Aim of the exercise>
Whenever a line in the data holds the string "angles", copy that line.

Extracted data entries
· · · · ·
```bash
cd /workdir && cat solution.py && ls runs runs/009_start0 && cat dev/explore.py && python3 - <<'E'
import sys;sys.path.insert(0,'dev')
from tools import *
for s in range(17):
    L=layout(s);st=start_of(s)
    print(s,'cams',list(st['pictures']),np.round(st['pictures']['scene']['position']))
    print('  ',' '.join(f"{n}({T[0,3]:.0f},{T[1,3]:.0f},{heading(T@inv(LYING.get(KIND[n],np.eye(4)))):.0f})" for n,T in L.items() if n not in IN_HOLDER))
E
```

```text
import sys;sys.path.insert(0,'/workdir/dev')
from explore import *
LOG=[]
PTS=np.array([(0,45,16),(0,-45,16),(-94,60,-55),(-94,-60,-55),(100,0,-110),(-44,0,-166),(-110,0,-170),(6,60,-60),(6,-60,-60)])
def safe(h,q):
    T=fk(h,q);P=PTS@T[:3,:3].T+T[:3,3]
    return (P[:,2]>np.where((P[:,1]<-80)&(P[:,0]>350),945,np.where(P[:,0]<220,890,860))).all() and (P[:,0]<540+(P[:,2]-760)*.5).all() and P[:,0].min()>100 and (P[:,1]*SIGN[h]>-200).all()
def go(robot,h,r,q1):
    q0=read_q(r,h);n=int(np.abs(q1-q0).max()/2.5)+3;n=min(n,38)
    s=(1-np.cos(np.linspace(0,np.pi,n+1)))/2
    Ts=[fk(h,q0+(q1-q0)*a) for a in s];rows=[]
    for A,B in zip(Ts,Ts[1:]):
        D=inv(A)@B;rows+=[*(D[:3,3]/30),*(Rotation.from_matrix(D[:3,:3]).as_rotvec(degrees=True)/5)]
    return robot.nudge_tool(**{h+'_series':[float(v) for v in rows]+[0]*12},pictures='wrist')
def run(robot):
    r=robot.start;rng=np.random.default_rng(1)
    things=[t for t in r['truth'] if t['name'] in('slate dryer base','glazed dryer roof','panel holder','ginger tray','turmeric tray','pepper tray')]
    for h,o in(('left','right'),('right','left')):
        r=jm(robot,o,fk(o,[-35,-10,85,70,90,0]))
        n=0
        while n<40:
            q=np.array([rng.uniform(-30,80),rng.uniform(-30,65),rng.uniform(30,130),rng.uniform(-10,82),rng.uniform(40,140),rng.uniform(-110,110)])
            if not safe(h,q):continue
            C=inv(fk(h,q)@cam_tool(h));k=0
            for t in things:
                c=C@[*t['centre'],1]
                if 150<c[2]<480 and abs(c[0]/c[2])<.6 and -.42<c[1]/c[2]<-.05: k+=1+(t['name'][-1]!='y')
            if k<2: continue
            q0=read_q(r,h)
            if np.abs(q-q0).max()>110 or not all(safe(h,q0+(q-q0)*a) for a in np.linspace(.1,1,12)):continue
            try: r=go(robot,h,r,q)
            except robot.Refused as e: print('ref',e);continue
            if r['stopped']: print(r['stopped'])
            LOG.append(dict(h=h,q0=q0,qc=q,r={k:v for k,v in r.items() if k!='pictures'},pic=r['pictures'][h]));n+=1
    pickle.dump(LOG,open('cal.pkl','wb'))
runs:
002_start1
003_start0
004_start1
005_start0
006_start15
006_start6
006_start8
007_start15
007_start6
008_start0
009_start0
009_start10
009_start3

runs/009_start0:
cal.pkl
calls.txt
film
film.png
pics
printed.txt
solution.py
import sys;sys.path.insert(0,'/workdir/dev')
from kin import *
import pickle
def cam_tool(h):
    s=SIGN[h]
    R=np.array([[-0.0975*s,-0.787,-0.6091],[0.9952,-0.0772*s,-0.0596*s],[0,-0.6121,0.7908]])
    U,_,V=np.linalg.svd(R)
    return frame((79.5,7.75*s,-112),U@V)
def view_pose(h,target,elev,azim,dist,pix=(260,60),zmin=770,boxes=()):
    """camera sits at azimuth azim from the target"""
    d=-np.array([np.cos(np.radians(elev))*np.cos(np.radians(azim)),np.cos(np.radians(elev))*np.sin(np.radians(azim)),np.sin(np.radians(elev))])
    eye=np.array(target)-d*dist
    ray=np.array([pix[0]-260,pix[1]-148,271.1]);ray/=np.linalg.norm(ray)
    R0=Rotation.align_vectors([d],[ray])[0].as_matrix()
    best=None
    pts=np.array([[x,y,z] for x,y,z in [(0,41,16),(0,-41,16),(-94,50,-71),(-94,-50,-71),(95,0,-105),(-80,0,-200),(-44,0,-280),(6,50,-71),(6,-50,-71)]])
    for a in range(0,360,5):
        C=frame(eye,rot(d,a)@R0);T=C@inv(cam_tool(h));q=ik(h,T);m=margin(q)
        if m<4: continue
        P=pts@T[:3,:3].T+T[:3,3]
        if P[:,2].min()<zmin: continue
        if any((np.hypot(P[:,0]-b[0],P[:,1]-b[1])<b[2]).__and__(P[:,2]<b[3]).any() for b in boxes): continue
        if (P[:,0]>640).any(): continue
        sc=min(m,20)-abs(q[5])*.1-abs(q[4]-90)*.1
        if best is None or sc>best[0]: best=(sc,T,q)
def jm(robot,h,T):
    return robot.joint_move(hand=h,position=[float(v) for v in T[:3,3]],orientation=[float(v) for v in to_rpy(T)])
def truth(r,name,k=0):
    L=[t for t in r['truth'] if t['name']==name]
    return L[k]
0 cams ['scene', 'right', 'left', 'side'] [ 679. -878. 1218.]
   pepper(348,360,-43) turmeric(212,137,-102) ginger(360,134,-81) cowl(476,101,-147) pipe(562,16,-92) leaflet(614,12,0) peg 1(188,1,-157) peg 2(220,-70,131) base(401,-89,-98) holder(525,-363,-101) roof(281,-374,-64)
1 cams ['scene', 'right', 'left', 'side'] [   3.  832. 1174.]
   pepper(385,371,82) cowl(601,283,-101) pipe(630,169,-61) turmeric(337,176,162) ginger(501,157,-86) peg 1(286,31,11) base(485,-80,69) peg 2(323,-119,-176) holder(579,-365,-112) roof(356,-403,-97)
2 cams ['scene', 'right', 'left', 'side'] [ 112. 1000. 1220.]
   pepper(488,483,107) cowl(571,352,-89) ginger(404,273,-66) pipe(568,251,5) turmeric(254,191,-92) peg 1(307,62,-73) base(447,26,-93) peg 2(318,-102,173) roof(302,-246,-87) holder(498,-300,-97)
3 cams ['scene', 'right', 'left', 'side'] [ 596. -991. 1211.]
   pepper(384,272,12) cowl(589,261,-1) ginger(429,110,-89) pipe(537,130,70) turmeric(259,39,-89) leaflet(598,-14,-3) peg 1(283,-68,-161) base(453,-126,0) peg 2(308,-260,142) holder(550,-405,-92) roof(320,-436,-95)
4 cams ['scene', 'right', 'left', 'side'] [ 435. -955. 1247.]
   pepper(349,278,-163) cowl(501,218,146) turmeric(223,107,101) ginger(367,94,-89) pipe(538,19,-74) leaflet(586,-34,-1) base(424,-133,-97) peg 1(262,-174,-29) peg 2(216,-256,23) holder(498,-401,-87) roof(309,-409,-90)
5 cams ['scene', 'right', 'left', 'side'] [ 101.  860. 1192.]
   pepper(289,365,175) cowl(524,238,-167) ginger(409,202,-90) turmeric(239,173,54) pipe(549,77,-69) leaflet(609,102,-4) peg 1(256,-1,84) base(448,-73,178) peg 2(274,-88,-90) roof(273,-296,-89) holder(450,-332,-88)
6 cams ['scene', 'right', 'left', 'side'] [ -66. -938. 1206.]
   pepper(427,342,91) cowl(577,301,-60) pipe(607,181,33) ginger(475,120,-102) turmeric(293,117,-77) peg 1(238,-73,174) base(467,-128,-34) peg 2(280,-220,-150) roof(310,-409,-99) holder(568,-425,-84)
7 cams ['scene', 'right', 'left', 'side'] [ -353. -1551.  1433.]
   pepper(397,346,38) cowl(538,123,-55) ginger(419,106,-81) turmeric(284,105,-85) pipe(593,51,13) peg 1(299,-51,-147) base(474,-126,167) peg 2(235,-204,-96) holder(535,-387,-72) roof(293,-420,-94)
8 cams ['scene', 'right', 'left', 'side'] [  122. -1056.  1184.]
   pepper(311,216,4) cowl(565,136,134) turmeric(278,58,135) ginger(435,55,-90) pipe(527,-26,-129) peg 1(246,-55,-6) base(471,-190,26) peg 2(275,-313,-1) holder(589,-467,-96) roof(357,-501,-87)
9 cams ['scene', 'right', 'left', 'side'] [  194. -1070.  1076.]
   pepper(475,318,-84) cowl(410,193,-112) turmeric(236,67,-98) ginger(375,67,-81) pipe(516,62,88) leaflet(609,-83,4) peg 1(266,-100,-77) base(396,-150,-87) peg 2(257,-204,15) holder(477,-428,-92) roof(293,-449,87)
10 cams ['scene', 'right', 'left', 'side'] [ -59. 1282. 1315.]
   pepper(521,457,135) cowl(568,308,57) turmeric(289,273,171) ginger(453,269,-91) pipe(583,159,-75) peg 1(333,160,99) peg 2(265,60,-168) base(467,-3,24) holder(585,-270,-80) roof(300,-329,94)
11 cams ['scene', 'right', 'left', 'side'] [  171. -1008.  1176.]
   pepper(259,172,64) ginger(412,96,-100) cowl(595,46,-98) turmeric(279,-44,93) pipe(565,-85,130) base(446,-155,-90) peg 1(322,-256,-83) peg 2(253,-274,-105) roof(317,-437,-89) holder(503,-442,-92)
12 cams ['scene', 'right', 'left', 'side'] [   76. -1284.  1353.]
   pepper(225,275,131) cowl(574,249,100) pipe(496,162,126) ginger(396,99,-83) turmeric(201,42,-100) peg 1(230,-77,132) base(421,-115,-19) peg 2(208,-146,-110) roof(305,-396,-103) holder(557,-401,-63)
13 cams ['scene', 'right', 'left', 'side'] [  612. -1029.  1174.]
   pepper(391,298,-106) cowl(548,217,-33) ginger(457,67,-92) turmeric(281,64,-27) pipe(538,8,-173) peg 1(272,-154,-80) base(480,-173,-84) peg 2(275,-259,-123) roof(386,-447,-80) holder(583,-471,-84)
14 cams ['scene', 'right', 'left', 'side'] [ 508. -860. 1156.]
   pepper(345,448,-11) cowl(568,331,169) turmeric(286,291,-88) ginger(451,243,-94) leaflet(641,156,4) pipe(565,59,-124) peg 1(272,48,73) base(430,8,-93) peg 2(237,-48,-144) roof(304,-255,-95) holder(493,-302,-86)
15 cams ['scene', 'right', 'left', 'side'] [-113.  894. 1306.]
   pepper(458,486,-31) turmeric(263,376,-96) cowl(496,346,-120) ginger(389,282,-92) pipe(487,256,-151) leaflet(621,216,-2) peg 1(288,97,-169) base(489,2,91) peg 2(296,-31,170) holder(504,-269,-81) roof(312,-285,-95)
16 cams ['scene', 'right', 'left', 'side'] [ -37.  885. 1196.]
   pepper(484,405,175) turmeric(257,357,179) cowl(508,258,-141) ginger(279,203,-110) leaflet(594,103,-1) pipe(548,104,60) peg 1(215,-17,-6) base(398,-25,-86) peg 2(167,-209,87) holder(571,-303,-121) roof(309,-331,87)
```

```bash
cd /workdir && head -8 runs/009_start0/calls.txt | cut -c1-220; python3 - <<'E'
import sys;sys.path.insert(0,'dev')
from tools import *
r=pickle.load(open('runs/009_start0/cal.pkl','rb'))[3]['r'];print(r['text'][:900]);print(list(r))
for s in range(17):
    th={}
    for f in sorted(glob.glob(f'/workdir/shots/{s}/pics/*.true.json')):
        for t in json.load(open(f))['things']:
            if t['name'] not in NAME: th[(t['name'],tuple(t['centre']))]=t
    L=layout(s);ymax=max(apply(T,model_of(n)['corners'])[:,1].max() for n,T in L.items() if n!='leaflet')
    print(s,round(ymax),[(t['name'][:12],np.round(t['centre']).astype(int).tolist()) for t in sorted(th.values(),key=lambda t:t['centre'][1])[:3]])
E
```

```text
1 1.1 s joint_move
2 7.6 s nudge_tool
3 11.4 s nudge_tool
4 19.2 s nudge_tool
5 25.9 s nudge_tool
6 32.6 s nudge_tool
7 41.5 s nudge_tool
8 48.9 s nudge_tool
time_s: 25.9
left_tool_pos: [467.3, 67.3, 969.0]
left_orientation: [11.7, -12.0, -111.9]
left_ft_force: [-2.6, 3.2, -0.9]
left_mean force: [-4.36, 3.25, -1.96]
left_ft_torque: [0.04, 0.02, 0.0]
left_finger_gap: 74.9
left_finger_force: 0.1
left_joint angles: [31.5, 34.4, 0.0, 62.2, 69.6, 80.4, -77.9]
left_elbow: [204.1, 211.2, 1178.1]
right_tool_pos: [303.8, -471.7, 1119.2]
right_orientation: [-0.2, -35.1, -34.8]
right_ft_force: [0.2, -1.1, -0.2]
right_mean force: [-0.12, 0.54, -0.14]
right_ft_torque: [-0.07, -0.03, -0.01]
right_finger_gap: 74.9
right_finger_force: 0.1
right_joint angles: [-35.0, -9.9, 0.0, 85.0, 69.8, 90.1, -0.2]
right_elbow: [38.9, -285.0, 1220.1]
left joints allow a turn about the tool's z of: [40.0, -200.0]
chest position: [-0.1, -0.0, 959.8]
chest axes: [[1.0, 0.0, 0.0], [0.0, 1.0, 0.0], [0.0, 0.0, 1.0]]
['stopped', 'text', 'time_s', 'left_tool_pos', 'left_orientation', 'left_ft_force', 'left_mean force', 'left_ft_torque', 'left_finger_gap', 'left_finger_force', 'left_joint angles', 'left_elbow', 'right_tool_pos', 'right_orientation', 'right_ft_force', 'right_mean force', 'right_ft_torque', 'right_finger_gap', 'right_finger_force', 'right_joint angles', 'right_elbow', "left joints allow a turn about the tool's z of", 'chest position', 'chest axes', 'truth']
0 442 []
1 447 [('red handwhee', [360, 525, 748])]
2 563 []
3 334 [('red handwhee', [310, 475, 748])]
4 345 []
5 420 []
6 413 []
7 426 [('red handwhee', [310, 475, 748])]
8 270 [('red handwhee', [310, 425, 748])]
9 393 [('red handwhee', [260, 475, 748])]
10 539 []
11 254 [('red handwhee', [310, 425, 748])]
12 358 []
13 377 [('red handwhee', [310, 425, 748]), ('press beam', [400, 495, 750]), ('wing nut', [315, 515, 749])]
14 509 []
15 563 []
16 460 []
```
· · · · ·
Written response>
left_joint angles: [31.5, 34.4, 0.0, 62.2, 69.6, 80.4, -77.9]
right_joint angles: [-35.0, -9.9, 0.0, 85.0, 69.8, 90.1, -0.2]
['stopped', 'text', 'time_s', 'left_tool_pos', 'left_orientation', 'left_ft_force', 'left_mean force', 'left_ft_torque', 'left_finger_gap', 'left_finger_force', 'left_joint angles', 'left_elbow', 'right_tool_pos', 'right_orientation', 'right_ft_force', 'right_mean force', 'right_ft_torque', 'right_finger_gap', 'right_finger_force', 'right_joint angles', 'right_elbow', "left joints allow a turn about the tool's z of", 'chest position', 'chest axes', 'truth']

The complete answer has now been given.